1986)." (from Whitings, A Sedimentologic Dilemma, by Shinn et al,
Journal of Sed Pet, v 59, no 1, Jan 1989, p159)
Just because the velocity may momentarialy go to zero on a beach is not
rational support, as far as I can envision, for rapid accumulation in
otherwise high-energy environments of very fine-grained sediment.
"Geologists often assume that the accumulation of thick layers of tiny
microscopic organisms such as the White Cliffs of Dover in England
required lengthy periods of time. But such accumulation can occur
rapidly. Along the coast of Oregon a three-day storm of high winds and
rain deposited 10-15 cm of microscopic diatoms for a distance of 32 km.
[Campbell, AS. 1954. Radiolaria. In: Moore RC, eidtor. Treatise of
invertebrate paleontology, Part D (Protista 3). NY: Geol. Soc of Amer.,
and Lawrence, Kans.: Univ of Kansas Press, p. D17.] I have seen a
well-preserved fossil bird and many fish in thick beds of microscopic
diatoms near Lompoc, California. A whale was also found in this deposit.
Such preservation would require rapid burial before disarticulation of
the organism would occur. Evidently microscopic organisms can be
deposited rapidly." (_Origins, Linking Science and Scripture_, Ariel
Roth, p 201)
Here again, a 3-day storm deposited microscopic particles. The last
quote is, as you said, evidence for rapid deposition of microscopic
> Having no experience with the particular beds around the Grand
> Canyon that you are citing on paraconformities, I do not know what
> the conventional explanations are in those specific cases. However,
> all my experience in geology has consistently confirmed that
> conventional geologic views are a better match for physical reality
> than young-earth ones, so I am not strongly motivated to look this
> up. You should be able to find helpful references, e.g on Georef,
> if you want an answer.
I wouldn't want to deprive Michael of the pleasure.

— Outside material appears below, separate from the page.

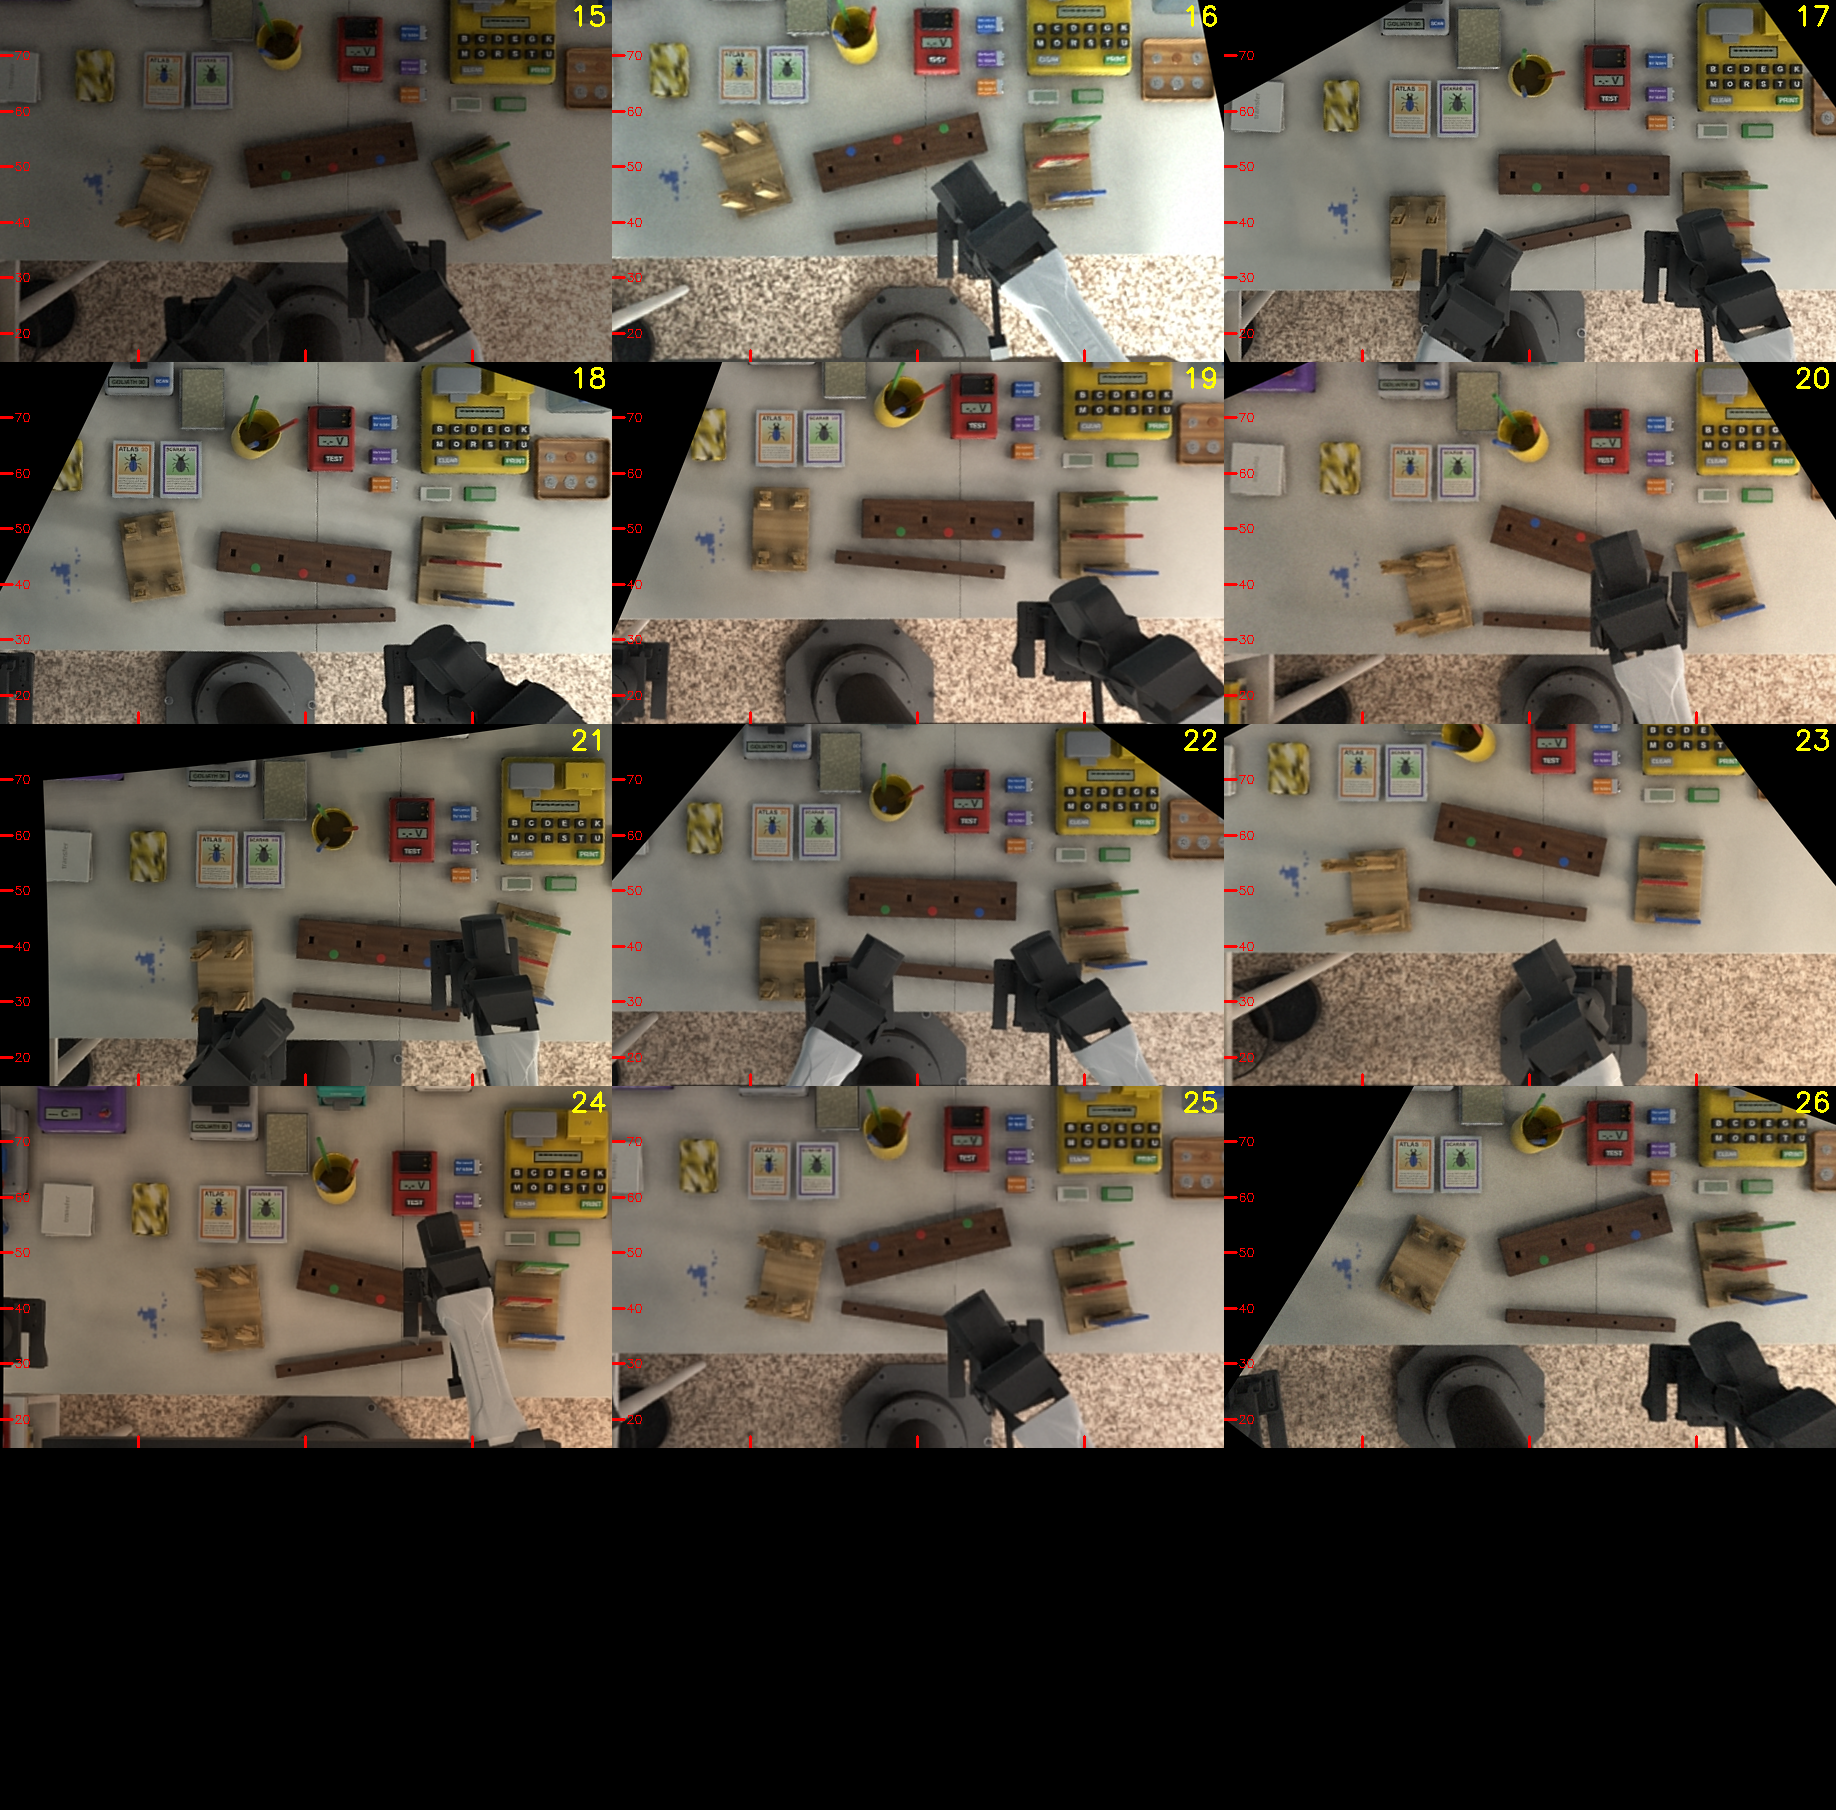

> I have seen a relatively flat contact
> between upper Cretaceous and Pliocene strata that had a trace of
> middle Eocene at the contact. Flat layers had been deposited and
> eroded, more flat layers were deposited and eroded, etc. with the
> end result of an unspectacular unconformity representing nearly 70
> million years.
How do you know what was deposited and eroded if the "deposited" strata
are now gone? Why do you assume strata were "deposited and eroded"?
What evidence do you have for this assertion?
> The color contrast between the Cretaceous and
> Pliocene deposits makes the change obvious, but the relief of the
> contact was very low. Homogenous flat layers should erode
> relatively eve!
What is your modern analog? I would think homogenous flat layers would
be cut by river channels. Are you saying that the erosion was due to
sheet flow (as in a Flood)?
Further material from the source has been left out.